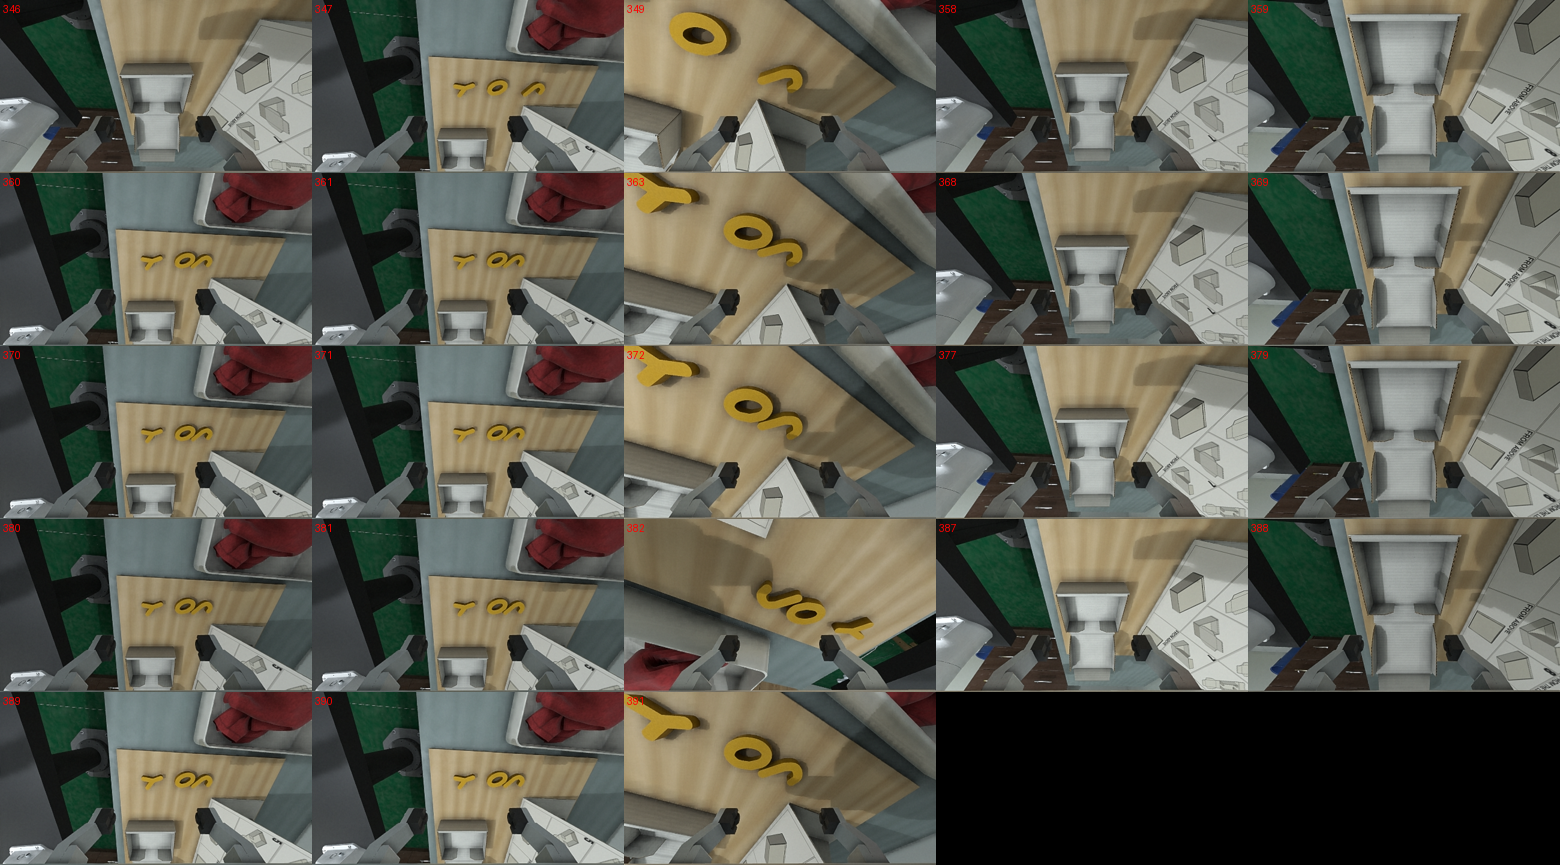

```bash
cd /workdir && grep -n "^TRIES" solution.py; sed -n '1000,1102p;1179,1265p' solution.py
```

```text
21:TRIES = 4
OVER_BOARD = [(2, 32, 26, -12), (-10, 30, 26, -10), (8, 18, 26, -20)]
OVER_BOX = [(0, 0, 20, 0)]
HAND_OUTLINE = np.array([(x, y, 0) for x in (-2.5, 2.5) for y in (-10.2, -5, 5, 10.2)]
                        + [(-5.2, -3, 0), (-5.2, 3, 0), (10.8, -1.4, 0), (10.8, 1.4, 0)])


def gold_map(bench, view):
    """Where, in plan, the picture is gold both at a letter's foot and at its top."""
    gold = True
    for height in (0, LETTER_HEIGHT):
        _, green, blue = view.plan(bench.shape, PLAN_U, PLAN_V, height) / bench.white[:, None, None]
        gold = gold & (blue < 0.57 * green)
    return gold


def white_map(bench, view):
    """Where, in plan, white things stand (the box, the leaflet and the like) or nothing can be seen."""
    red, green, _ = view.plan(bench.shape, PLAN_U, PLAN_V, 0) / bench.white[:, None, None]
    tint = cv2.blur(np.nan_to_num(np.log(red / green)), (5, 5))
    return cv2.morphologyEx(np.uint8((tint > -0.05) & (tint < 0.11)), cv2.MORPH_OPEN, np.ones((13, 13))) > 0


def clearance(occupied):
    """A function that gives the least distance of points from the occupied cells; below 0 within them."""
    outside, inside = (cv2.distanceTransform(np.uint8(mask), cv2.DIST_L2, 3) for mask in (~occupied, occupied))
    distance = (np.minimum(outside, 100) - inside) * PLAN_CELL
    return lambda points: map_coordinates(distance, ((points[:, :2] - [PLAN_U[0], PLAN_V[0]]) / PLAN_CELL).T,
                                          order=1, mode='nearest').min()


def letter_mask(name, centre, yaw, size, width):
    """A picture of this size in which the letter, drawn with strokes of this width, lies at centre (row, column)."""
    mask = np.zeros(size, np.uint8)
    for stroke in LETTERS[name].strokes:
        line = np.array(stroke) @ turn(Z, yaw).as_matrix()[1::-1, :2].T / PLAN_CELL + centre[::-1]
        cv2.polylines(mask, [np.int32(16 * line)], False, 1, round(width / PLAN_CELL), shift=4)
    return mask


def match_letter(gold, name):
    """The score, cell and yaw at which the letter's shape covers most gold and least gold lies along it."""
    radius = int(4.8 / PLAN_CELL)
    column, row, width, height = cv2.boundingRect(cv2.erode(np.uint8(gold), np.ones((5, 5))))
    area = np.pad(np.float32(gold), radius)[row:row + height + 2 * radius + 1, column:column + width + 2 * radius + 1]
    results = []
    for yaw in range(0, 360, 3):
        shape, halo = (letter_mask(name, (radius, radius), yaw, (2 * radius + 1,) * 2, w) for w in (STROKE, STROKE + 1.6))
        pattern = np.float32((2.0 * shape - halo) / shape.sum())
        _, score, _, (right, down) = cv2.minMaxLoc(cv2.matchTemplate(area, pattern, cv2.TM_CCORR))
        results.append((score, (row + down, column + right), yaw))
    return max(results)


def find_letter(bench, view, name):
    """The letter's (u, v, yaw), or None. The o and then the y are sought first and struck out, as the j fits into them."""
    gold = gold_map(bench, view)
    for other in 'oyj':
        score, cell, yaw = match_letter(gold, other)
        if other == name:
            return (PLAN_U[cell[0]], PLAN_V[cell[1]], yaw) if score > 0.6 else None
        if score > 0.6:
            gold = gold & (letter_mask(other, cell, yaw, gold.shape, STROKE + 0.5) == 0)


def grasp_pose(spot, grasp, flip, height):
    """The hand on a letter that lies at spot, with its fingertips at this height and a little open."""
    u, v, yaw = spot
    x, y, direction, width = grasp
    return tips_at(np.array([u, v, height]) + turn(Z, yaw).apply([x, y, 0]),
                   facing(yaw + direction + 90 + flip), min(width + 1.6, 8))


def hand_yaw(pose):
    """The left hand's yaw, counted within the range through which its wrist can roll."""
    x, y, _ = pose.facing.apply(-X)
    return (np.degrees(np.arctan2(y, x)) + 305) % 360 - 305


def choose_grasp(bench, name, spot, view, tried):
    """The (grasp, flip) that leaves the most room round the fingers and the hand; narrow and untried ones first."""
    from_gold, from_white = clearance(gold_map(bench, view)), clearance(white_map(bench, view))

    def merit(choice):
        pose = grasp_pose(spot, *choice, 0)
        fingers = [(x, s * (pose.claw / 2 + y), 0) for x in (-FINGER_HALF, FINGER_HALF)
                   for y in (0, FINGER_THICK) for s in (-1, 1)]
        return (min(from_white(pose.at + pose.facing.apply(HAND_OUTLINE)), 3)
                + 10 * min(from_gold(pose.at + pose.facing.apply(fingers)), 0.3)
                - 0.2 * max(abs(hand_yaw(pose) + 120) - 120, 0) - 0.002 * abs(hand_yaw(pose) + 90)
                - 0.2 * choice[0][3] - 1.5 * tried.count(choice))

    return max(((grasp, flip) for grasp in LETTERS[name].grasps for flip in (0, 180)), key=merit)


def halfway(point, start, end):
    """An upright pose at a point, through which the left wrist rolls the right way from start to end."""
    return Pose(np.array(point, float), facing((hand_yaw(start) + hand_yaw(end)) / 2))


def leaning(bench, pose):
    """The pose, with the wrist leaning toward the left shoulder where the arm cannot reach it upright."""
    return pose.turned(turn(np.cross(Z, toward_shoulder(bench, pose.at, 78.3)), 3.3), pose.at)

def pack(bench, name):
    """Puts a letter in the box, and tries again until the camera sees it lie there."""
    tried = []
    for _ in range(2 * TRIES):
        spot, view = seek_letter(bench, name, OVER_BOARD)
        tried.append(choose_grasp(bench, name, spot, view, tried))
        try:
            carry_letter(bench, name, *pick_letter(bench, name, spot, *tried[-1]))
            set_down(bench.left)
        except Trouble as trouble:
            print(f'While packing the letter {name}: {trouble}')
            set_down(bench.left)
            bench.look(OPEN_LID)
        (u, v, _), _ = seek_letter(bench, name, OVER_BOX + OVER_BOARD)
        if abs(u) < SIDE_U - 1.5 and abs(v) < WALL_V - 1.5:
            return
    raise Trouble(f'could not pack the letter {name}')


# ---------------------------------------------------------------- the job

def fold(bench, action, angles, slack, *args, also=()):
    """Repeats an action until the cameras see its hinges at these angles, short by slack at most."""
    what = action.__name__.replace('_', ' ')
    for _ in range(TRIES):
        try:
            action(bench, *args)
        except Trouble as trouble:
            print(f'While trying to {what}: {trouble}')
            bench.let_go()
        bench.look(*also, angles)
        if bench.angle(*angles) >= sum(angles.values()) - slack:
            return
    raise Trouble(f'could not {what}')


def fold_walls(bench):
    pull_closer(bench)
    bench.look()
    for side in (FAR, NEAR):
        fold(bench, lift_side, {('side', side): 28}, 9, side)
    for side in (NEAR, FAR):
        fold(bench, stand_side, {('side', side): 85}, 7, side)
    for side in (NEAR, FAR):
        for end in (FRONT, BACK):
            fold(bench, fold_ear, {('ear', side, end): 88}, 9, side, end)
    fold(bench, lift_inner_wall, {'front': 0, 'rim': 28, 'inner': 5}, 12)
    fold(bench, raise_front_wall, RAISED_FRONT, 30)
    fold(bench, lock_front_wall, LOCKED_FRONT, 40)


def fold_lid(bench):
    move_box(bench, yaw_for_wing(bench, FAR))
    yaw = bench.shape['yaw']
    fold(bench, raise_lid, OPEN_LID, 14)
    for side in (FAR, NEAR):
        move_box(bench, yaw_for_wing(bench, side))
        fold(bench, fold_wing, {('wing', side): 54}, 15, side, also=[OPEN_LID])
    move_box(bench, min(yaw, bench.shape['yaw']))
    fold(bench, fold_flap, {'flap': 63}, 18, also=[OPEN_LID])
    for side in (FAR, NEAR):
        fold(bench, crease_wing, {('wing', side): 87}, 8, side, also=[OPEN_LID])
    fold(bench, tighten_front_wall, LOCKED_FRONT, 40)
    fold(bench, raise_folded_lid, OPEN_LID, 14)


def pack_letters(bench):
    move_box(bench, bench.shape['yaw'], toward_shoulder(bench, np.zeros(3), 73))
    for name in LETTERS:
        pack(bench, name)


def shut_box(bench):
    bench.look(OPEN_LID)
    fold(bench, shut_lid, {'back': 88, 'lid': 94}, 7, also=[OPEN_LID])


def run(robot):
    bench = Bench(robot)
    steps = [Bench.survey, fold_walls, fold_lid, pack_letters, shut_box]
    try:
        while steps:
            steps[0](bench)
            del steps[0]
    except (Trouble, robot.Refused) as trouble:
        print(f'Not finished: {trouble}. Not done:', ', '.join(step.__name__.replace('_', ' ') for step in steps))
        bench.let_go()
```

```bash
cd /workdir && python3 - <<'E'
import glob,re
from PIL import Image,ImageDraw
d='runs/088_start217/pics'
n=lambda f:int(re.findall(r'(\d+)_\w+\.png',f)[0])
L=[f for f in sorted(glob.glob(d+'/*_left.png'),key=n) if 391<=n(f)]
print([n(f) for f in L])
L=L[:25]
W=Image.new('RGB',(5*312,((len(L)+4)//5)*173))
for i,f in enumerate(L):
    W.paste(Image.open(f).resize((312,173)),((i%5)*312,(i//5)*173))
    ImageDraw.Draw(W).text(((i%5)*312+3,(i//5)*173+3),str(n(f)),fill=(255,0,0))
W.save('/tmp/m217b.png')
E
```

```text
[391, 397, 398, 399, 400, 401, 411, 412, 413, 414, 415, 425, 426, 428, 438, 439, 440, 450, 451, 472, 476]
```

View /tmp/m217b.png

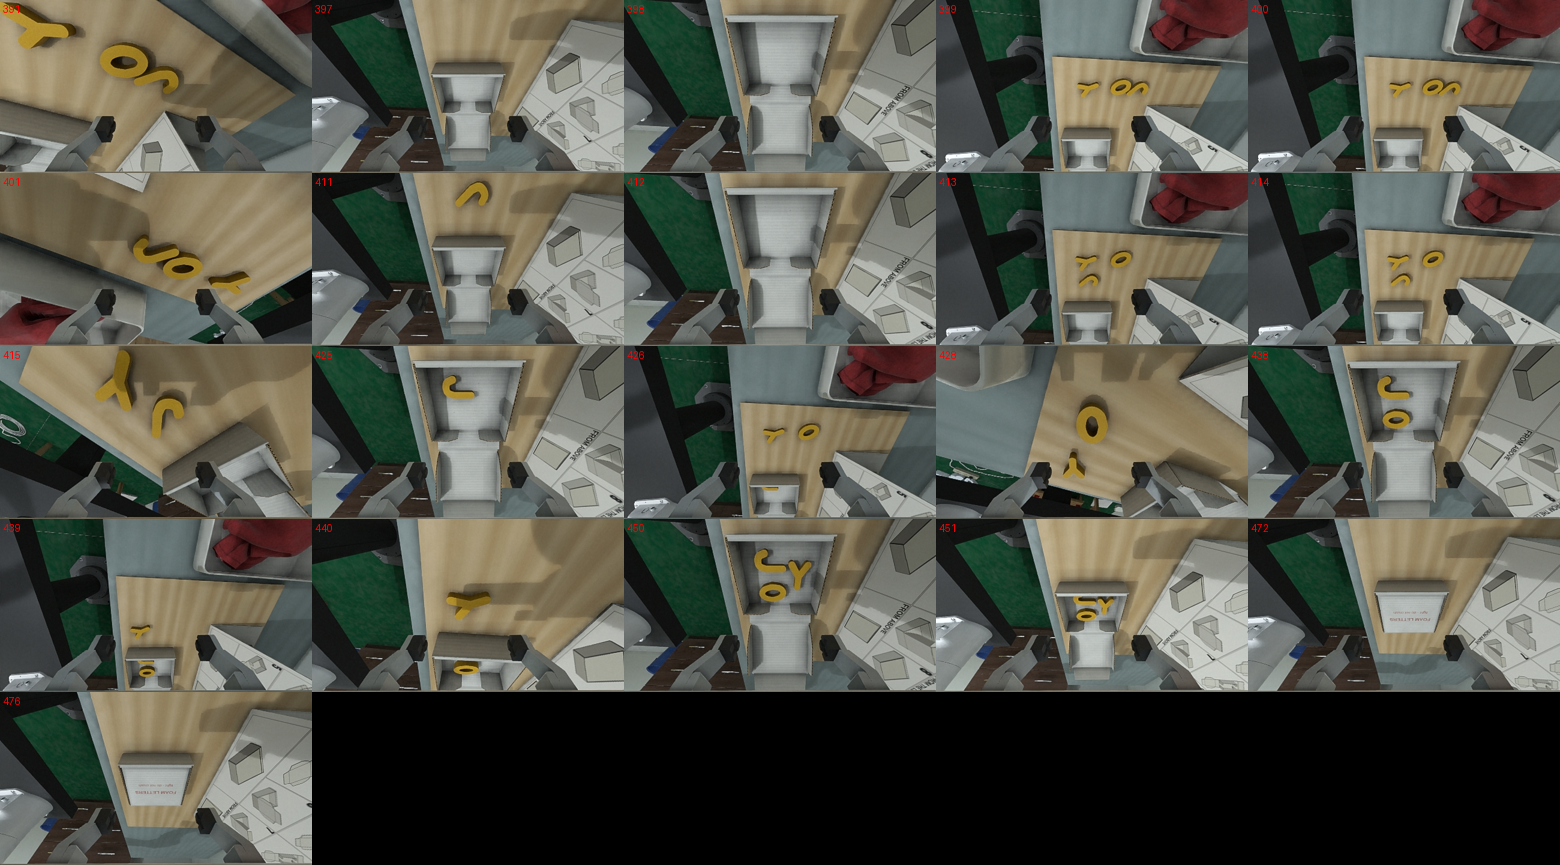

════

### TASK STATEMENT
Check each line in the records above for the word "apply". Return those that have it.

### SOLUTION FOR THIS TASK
    return tips_at(np.array([u, v, height]) + turn(Z, yaw).apply([x, y, 0]),
    x, y, _ = pose.facing.apply(-X)
        return (min(from_white(pose.at + pose.facing.apply(HAND_OUTLINE)), 3)
                + 10 * min(from_gold(pose.at + pose.facing.apply(fingers)), 0.3)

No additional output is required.